Maybe part of the garbled messages is that nothing ever dimmed those stars in Eggsy’s eyes. I think the church scene was meant to be Harry’s fall from grace, but no one read it that way–not even Eggsy. In other words, the metaphorical father-killing never takes place. Eggsy is never disillusioned.

Vaughn also completely fails to communicate his assertion that Harry is an old cliché who needs to be replaced. In fact, the movie tells us the exact opposite. It practically punches us in the fact with constant dropped hints that Harry is a rebel, that he’s new skool, that he’s got rebellious ideas of how to do things. He comes across as Eggsy’s perfect match, not Eggsy 1.0.

Why does any of this matter?

Because people are going to show up to the sequel and go, “Wtf?”

We were left without an emotional resolution to Harry Hart’s death in the first movie. That’s the only cliffhanger anyone gives a shit about. That’s the only reason they’re going to pay money to see movie #2. They want to know if Harry Hart is really secretly alive and see the emotional reunion, or they want to see Eggsy spend an entire movie wrestling with Harry’s ghost. I have a sneaking suspicion that Vaughn is just going to make an entire movie of Princess-Fucking Eggsy that in no way connects to the emotional plot of Harry and Eggsy’s relationship that he dedicated the first movie to. To the audience, this will look like he just completely dropped the main character’s journey. It will be an incomprehensible non-sequitur.

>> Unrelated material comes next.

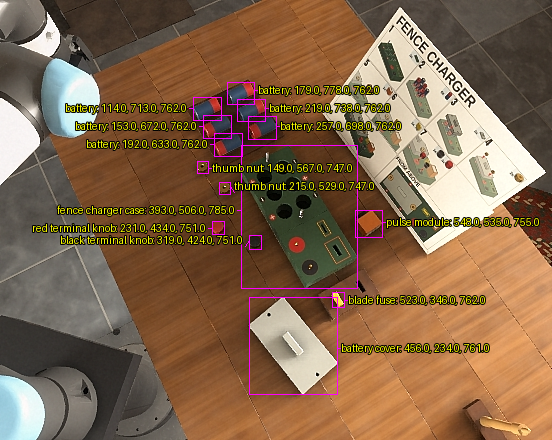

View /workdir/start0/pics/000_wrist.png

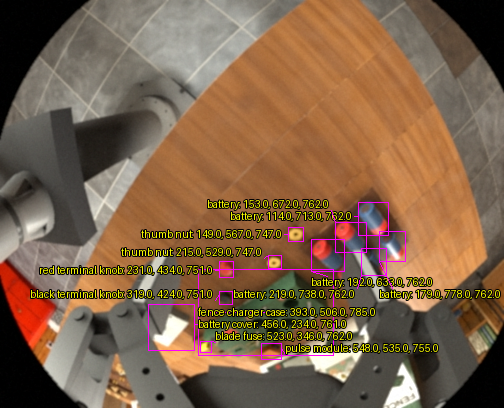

The nail in the coffin here is that Vaughn cut that breakfast scene specifically because it “unintentionally” made it seem as though Harry and Eggsy had hooked up. It tells me that he was explicitly trying to avoid the love interest read, and it also tells me that he had already hopelessly shot himself in the foot. If all it takes is them eating breakfast together, then your audience already has enough to fill in the blanks.

I could be wrong, here. What do others think?

I think you’re a fucking genius. Take my keys, go to my house, fuck my wife.

God I live for meta like this

Exactly what I thought after the movie: Matthew doesn’t understand the movie he actually made. And it’s clear in that he thinks the anal sex joke works. It doesn’t. Eggsy’s not looking for a tumble then. Would Harry have done that?? No way. Eggsy’s 100% going to check on his mum and he’s going to Kentucky. He’s not looking to get laid. He’s going to bring Harry home, even if it’s in a coffin. He’s going to honor Harry.

The movie is better and more emotional than he planned. It’s not a spoof. Matthew had better actors than he anticipated, and far more subtext between them than he realized. Those characters loved each other, gay or not. They hurt for each other. Adored each other. It’s not Austin Powers. Your movie is better than you know, Matthew. Step back and watch it with fresh eyes.